Just a moment...
https://statmodeling.stat.columbia.edu/2025/06/06/monsters-a-fans-dilemma/
I don’t know any of the people involved, but I suspect that Skerry was not intentionally writing in jargon; it’s just hard to write clearly. Harder than many readers realize, and maybe harder than you, as a professional writer, realize. My guess is that Skerry was trying his best but he just doesn’t know any better.
I had a similar discussion with a friend on this topic a while ago, where he was accusing academics of deliberately writing obscurely, to make their work seem deeper than it really is, and I replied that we’d all like to write clearly but it’s not so easy to do so. I’ve written several books myself, but I’m a statistician, not a creative writer, and I’m always struggling to write clearly and with minimal jargon.

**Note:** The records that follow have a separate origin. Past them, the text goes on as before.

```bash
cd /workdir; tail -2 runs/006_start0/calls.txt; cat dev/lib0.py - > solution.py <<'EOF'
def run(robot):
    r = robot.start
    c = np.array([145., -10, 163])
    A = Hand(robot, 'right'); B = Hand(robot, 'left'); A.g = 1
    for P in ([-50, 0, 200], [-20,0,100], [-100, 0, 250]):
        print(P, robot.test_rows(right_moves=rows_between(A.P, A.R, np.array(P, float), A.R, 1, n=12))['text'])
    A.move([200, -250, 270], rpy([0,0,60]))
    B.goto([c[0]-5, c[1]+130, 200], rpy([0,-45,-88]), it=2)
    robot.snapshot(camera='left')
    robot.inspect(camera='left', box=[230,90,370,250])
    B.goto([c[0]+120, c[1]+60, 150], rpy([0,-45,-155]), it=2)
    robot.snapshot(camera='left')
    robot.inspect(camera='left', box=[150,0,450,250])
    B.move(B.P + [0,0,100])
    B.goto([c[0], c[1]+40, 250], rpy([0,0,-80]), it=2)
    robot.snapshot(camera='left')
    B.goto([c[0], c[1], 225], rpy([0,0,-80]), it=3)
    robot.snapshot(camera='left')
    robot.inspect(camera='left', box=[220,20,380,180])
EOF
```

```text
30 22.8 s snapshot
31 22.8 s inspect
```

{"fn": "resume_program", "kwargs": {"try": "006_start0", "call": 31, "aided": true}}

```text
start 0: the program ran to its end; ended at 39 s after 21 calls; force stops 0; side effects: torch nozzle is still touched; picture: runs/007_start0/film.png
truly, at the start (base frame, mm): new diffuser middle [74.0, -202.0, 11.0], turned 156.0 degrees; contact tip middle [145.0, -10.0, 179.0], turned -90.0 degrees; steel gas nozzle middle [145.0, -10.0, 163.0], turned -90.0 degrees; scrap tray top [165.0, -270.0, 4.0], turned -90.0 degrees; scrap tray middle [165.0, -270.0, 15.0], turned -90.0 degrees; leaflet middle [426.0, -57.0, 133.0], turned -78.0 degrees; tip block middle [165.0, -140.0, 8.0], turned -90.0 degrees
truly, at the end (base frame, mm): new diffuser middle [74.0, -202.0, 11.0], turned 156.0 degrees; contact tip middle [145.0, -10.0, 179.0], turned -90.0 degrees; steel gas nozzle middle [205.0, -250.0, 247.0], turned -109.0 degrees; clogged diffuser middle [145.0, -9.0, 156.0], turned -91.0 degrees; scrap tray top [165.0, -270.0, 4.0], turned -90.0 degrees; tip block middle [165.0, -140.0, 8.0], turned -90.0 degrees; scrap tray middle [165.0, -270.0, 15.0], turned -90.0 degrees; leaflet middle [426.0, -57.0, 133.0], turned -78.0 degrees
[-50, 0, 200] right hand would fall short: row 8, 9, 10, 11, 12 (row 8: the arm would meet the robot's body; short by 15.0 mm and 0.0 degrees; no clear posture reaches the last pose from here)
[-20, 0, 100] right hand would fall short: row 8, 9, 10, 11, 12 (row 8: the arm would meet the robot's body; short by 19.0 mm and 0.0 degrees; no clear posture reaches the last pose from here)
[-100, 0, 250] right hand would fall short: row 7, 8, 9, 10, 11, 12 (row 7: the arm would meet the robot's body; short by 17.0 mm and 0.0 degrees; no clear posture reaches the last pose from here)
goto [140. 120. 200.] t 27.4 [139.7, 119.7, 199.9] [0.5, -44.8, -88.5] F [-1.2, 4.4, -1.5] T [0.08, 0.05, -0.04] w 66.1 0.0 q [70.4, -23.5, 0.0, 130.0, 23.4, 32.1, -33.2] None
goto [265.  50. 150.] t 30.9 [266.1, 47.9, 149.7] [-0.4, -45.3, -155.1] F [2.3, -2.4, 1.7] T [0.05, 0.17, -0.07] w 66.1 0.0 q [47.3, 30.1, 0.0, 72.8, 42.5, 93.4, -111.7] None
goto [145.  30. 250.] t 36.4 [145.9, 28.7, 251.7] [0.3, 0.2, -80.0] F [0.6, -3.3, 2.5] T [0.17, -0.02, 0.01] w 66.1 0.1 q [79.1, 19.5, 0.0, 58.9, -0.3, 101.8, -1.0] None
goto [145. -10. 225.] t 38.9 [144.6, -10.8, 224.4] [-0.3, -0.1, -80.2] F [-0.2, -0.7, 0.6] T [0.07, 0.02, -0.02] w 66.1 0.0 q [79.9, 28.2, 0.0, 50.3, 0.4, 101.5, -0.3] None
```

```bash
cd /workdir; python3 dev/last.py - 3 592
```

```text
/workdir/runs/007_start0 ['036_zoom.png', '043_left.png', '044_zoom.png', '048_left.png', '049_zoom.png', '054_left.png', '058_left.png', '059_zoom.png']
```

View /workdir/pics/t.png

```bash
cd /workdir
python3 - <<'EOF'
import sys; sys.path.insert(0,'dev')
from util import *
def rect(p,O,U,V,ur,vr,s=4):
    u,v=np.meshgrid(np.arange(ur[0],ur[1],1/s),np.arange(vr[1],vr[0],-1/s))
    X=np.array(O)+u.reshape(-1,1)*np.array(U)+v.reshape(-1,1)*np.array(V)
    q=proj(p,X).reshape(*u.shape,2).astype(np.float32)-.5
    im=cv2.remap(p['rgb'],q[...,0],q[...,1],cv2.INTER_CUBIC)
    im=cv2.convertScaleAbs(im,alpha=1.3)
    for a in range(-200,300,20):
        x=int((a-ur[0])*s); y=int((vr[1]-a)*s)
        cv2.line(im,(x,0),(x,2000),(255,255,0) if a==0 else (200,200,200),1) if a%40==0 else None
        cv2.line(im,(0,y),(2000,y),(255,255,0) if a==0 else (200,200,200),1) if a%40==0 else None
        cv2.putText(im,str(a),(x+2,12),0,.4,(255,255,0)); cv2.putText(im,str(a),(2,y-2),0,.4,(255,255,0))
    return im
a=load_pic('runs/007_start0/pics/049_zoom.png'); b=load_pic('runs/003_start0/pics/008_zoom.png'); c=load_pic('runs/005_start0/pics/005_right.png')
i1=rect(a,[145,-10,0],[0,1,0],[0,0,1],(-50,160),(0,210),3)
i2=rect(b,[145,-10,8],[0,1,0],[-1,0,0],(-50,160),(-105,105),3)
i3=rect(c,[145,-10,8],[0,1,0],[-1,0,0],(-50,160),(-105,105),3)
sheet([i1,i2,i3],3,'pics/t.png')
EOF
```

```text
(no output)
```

There are some fundamental difficulties here, the largest of which, I think, is that the natural way to explain a confusing point is to add more words—but if you add too many words, it’s hard to follow the underlying idea. Especially given that writing is one-dimensional; you can’t help things along with intonation, gestures, and facial expressions. There’s the smiley-face and its cousin, the gratuitous exclamation point (which happened to be remarked upon by Alan Bennett in that same issue of the LRB), but that’s slim pickings considering all the garnishes available for augmenting face-to-face spoken conversation.